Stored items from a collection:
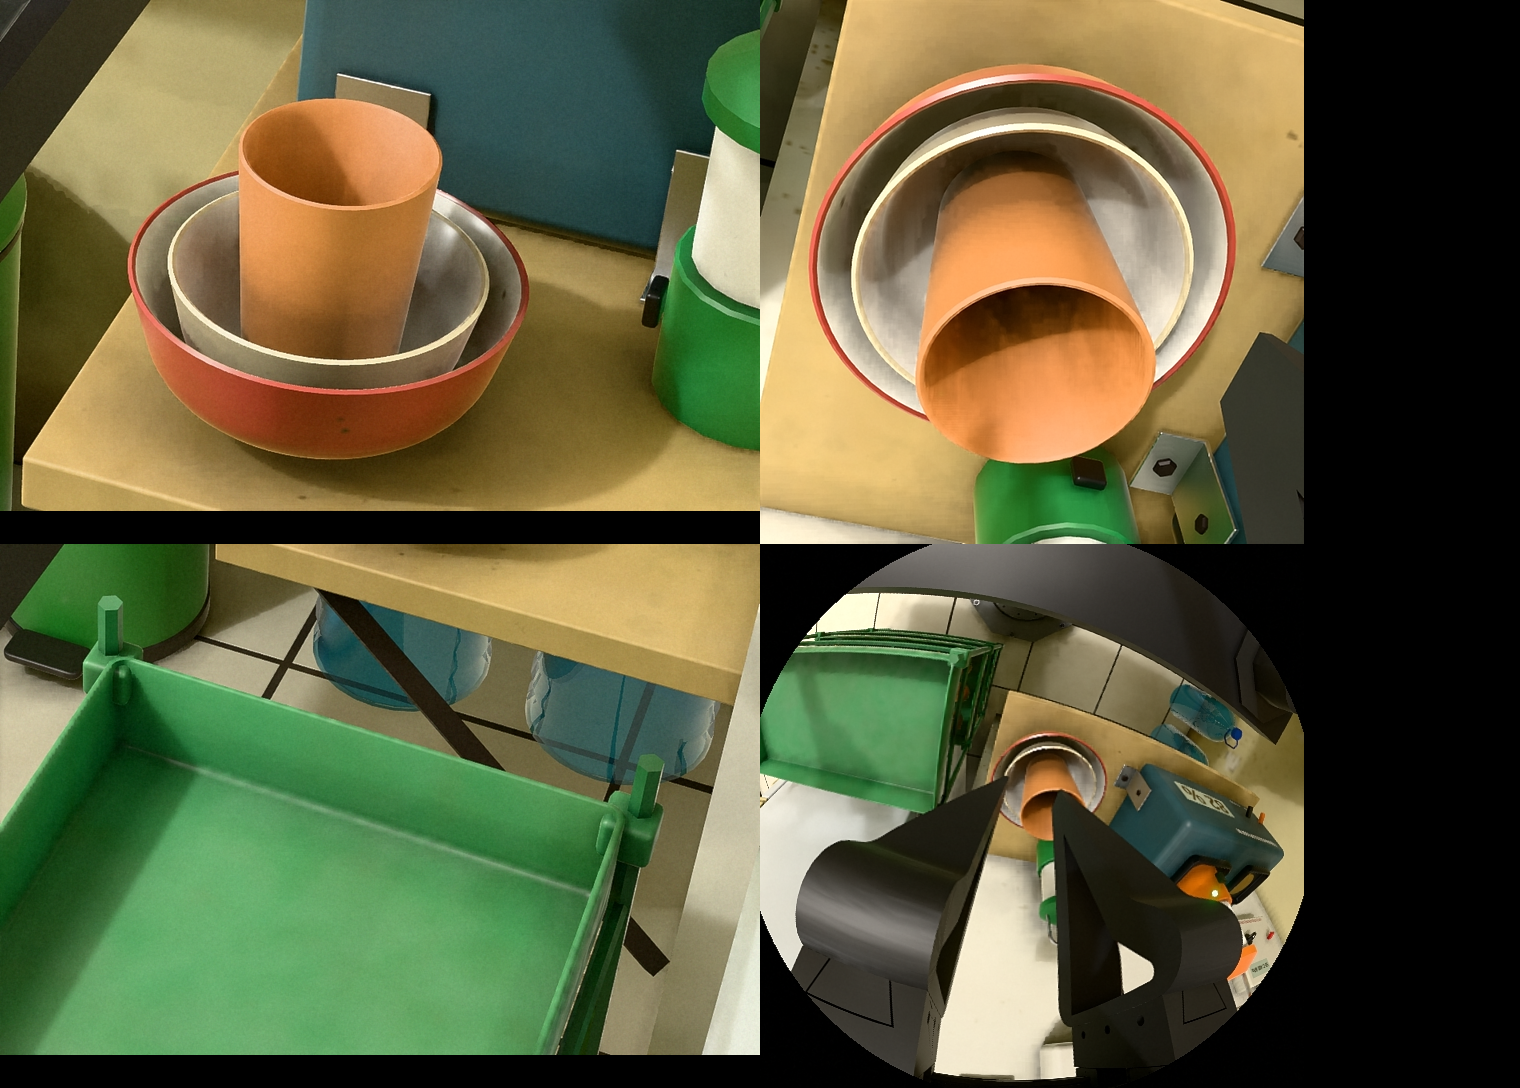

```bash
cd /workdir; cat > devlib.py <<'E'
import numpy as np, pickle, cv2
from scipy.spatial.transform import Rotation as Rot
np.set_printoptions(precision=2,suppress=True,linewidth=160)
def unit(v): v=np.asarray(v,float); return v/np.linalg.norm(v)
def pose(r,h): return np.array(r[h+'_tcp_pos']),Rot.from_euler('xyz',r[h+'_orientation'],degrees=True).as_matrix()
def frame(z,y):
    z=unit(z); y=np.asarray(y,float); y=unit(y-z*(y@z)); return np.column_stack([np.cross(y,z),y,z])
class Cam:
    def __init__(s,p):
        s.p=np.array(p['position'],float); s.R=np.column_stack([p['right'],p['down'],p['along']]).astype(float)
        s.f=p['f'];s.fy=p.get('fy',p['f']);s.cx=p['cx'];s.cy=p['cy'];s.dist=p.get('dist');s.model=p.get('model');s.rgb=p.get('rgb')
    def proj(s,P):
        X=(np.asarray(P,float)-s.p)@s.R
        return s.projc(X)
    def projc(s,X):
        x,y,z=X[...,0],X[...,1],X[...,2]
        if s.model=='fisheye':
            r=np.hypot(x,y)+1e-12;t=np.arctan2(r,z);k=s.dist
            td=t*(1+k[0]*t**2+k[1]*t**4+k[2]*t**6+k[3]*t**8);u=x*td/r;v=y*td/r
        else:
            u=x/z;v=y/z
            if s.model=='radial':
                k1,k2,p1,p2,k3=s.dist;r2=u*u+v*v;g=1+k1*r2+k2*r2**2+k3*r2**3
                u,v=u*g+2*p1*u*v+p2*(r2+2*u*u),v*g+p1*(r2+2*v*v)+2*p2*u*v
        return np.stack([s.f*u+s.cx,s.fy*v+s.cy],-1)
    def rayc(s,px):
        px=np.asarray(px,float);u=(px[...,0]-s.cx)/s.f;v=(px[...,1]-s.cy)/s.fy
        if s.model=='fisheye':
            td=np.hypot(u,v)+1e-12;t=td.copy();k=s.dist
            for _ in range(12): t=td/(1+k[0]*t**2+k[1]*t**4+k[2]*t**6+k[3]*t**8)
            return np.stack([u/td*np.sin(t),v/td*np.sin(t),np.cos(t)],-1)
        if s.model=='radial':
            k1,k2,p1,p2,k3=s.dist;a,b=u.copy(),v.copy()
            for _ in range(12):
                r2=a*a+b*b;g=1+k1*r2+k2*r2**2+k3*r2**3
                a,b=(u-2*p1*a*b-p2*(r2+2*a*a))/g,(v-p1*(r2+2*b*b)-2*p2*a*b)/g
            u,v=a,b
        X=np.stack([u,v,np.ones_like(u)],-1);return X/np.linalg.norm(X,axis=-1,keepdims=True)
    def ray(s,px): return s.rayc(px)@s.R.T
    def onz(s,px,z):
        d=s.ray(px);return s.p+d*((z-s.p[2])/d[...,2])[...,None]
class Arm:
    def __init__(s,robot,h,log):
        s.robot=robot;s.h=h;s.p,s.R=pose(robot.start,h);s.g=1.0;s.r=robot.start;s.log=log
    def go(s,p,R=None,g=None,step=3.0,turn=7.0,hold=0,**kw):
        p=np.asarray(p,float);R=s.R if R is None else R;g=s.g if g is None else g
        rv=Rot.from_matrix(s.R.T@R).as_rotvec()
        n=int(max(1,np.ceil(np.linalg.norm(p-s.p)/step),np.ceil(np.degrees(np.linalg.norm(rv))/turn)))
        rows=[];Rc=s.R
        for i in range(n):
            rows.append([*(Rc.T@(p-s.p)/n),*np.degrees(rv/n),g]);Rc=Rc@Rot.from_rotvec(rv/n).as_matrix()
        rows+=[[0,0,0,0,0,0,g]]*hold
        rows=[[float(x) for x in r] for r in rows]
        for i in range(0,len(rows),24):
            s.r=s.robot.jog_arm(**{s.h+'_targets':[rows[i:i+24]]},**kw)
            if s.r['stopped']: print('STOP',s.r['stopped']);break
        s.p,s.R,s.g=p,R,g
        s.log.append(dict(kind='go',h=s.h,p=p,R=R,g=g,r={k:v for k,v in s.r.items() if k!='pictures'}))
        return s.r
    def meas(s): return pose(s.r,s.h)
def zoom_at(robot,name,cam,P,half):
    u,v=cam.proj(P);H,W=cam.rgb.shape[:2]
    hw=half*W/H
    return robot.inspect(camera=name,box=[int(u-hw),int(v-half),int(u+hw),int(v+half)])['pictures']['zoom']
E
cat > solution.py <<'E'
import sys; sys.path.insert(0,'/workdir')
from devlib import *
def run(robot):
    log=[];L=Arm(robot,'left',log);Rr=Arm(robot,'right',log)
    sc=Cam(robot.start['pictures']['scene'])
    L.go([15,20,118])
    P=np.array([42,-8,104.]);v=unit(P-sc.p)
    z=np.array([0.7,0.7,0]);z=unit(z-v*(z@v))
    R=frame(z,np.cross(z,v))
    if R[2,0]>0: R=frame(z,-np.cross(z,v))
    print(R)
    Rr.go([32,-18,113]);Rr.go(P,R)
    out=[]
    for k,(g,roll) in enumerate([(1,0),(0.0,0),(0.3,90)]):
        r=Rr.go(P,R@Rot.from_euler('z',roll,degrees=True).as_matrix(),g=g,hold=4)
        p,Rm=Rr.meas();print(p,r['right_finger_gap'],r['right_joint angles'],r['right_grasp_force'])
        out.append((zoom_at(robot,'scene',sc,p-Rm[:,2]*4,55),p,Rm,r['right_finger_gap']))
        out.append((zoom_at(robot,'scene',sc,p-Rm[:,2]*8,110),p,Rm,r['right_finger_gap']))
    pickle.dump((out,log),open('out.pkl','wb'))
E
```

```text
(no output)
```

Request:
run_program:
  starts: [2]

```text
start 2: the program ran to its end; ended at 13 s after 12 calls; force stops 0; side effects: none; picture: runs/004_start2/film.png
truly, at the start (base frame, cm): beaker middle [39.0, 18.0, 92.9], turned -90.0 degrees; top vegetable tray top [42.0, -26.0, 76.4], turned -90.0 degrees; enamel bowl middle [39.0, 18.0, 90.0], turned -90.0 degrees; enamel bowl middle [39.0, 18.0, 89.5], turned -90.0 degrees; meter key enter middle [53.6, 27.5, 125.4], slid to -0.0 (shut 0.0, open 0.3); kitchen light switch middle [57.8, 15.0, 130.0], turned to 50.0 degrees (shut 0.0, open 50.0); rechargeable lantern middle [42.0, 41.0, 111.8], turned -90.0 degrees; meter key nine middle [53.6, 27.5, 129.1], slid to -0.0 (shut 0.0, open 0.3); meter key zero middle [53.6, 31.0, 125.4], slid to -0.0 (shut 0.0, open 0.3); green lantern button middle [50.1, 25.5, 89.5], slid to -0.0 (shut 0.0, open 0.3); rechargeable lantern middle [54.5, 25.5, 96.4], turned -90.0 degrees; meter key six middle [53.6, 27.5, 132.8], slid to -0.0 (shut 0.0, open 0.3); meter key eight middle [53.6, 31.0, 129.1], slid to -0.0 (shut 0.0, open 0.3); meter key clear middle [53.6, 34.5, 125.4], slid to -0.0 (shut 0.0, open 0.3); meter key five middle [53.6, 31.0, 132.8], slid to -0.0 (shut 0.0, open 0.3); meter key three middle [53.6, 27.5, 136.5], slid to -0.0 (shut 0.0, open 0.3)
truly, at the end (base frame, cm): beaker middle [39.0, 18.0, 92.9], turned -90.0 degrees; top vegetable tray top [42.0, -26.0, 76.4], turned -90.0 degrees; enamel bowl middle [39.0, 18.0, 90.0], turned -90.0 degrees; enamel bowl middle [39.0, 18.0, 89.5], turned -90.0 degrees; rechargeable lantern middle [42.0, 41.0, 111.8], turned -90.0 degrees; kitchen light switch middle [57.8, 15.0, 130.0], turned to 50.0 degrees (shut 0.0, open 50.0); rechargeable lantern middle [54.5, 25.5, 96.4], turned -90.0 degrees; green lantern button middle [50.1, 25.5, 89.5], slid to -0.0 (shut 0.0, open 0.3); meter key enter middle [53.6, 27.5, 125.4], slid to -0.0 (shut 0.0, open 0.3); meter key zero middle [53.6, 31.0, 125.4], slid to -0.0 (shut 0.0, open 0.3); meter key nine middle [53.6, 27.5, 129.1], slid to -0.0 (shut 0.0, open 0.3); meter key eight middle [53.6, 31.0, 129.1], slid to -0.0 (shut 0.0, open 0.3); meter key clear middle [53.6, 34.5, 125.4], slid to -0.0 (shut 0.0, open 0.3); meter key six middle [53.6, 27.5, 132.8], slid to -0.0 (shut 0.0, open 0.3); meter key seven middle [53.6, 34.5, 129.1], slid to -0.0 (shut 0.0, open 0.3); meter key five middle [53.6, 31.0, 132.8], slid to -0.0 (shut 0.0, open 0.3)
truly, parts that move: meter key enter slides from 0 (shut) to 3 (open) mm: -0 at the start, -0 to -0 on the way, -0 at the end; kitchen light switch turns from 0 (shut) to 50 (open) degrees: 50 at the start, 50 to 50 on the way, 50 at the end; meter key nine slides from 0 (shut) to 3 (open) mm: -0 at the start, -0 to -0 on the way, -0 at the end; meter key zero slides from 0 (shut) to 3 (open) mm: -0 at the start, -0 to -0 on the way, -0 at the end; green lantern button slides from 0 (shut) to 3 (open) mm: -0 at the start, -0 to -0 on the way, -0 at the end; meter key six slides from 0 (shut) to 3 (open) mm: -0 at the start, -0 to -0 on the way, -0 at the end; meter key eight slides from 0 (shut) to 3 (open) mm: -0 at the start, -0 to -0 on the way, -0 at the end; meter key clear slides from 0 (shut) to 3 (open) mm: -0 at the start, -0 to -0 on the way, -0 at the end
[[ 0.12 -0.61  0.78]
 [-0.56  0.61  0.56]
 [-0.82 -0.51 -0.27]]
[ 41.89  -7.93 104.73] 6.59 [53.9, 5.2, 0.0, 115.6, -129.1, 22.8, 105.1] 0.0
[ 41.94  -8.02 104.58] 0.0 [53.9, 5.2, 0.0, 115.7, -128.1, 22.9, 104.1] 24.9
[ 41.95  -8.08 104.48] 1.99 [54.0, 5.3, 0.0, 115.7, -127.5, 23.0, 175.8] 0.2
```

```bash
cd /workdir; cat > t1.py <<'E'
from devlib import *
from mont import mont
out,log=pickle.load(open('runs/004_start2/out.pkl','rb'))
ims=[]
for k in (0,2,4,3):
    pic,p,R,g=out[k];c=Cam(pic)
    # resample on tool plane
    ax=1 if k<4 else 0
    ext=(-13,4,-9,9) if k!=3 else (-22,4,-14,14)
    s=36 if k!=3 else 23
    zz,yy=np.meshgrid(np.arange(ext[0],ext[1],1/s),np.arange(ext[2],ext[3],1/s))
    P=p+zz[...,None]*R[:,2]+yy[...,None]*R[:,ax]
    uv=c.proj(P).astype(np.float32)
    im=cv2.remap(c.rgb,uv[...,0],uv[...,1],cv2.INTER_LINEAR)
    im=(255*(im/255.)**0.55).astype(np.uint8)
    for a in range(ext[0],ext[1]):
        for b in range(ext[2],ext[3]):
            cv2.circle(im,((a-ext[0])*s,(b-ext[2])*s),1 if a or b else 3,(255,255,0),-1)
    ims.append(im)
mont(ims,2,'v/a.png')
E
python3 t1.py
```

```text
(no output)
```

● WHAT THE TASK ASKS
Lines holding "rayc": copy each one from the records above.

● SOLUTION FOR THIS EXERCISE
    def rayc(s,px):
    def ray(s,px): return s.rayc(px)@s.R.T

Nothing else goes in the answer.